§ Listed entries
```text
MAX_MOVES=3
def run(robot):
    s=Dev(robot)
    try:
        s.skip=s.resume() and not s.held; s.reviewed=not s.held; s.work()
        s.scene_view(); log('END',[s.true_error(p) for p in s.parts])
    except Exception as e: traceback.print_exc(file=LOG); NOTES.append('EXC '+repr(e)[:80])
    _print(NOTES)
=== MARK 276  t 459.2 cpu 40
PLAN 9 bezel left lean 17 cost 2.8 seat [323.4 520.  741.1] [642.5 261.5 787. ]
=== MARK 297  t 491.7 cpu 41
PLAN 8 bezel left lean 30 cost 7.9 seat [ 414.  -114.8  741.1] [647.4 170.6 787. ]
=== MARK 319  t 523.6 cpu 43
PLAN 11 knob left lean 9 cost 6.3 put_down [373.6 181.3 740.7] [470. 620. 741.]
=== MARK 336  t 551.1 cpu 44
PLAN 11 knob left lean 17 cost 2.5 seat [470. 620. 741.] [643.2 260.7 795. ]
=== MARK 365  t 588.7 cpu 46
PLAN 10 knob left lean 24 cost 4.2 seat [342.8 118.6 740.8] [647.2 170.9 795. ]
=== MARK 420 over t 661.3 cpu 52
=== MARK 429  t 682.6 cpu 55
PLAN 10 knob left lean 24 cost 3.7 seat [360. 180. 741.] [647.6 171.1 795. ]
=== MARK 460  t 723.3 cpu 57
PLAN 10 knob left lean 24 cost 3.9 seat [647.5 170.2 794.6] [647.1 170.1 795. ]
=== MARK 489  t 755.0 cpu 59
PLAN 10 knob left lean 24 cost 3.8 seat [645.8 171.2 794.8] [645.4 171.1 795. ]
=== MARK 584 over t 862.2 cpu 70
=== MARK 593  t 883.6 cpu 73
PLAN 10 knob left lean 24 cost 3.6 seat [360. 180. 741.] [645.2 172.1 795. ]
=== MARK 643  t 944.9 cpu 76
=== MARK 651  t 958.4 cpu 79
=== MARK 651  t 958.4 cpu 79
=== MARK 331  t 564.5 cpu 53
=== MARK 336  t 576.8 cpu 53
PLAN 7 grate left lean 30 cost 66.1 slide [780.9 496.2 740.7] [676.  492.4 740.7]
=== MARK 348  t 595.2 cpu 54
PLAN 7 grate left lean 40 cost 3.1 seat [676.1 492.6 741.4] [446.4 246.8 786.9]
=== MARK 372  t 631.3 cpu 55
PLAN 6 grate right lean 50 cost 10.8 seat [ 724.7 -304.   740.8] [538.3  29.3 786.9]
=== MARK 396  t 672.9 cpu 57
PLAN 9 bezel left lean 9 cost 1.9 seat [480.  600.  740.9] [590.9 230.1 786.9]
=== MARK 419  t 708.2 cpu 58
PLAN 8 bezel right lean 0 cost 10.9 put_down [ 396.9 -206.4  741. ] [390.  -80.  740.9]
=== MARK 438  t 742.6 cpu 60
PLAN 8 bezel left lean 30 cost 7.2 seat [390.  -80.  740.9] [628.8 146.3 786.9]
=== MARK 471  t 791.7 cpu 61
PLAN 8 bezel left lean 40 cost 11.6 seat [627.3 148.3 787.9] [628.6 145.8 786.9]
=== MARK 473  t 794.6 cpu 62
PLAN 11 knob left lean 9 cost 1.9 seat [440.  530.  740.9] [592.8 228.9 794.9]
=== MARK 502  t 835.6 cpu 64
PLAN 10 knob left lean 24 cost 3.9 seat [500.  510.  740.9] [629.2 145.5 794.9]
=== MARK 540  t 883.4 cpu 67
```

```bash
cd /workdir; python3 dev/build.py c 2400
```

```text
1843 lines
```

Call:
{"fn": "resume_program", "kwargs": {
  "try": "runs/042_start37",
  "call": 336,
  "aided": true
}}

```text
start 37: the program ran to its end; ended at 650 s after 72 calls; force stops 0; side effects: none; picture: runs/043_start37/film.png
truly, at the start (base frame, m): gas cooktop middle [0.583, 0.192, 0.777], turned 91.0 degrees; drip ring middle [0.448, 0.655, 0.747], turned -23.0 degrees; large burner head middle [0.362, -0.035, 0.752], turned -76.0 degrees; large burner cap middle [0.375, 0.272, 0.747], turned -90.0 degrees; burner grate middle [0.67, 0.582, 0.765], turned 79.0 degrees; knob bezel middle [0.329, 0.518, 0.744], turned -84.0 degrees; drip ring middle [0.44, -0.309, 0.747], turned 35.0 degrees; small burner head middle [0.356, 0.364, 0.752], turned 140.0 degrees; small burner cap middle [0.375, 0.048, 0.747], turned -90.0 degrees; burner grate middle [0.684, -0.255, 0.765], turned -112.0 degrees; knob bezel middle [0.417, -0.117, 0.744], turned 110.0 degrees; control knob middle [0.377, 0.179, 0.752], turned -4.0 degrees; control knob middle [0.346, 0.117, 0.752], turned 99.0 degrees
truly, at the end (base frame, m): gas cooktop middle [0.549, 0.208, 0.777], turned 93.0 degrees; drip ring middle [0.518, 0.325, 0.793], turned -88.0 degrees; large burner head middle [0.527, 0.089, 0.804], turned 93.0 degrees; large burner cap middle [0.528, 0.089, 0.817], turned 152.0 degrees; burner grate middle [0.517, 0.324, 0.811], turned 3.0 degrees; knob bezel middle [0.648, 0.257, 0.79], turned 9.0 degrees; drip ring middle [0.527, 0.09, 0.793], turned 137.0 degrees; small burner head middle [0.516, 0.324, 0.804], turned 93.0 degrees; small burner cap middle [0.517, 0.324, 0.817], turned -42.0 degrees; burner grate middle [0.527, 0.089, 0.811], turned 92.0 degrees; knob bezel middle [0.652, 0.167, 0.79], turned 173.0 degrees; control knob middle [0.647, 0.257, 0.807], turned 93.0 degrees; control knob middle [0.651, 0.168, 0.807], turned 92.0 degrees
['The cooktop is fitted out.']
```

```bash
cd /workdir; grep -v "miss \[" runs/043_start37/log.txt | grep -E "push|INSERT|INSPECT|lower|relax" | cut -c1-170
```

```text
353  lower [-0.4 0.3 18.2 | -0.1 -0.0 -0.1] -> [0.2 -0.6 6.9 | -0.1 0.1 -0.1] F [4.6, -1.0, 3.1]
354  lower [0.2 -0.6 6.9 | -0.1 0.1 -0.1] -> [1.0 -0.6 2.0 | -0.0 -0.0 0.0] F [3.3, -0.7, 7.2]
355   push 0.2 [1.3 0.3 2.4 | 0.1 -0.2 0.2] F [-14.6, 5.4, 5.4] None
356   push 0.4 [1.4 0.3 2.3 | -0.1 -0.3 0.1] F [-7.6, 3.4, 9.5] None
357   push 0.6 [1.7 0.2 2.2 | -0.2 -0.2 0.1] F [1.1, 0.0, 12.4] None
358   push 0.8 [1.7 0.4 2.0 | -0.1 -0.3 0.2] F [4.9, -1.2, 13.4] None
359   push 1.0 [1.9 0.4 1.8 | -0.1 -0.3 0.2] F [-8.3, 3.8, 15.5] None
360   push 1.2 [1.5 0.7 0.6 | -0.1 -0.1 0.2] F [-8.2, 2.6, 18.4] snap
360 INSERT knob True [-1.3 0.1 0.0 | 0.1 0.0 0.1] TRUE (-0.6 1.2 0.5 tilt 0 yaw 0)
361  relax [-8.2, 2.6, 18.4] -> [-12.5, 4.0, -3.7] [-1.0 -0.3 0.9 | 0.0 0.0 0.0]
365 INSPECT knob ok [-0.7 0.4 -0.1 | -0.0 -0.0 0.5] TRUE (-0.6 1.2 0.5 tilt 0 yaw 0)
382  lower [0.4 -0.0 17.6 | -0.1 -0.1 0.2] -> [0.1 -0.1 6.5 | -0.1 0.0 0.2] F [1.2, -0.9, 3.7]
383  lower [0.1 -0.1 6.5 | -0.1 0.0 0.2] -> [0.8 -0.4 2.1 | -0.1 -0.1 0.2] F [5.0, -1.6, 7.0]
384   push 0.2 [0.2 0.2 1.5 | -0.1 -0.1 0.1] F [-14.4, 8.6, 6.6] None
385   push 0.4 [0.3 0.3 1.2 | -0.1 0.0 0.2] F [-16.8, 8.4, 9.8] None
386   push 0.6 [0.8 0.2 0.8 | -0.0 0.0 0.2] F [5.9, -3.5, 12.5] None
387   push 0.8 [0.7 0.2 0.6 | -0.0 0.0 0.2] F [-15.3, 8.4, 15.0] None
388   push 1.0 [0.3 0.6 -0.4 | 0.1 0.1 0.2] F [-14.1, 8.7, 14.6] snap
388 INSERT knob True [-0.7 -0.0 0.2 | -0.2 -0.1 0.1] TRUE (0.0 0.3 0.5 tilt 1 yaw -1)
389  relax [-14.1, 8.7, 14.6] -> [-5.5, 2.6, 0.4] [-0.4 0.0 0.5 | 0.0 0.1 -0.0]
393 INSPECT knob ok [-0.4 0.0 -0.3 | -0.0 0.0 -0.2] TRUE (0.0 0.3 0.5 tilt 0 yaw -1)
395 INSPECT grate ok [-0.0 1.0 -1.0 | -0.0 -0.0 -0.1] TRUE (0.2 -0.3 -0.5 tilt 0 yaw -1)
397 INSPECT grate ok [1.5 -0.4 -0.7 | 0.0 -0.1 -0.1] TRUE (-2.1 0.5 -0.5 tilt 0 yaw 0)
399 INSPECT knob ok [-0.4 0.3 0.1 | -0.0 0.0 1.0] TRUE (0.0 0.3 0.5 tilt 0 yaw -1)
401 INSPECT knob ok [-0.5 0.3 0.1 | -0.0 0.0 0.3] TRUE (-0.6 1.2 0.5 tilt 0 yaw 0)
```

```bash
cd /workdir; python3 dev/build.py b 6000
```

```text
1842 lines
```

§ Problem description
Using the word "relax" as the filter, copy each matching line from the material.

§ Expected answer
cd /workdir; grep -v "miss \[" runs/043_start37/log.txt | grep -E "push|INSERT|INSPECT|lower|relax" | cut -c1-170
361  relax [-8.2, 2.6, 18.4] -> [-12.5, 4.0, -3.7] [-1.0 -0.3 0.9 | 0.0 0.0 0.0]
389  relax [-14.1, 8.7, 14.6] -> [-5.5, 2.6, 0.4] [-0.4 0.0 0.5 | 0.0 0.1 -0.0]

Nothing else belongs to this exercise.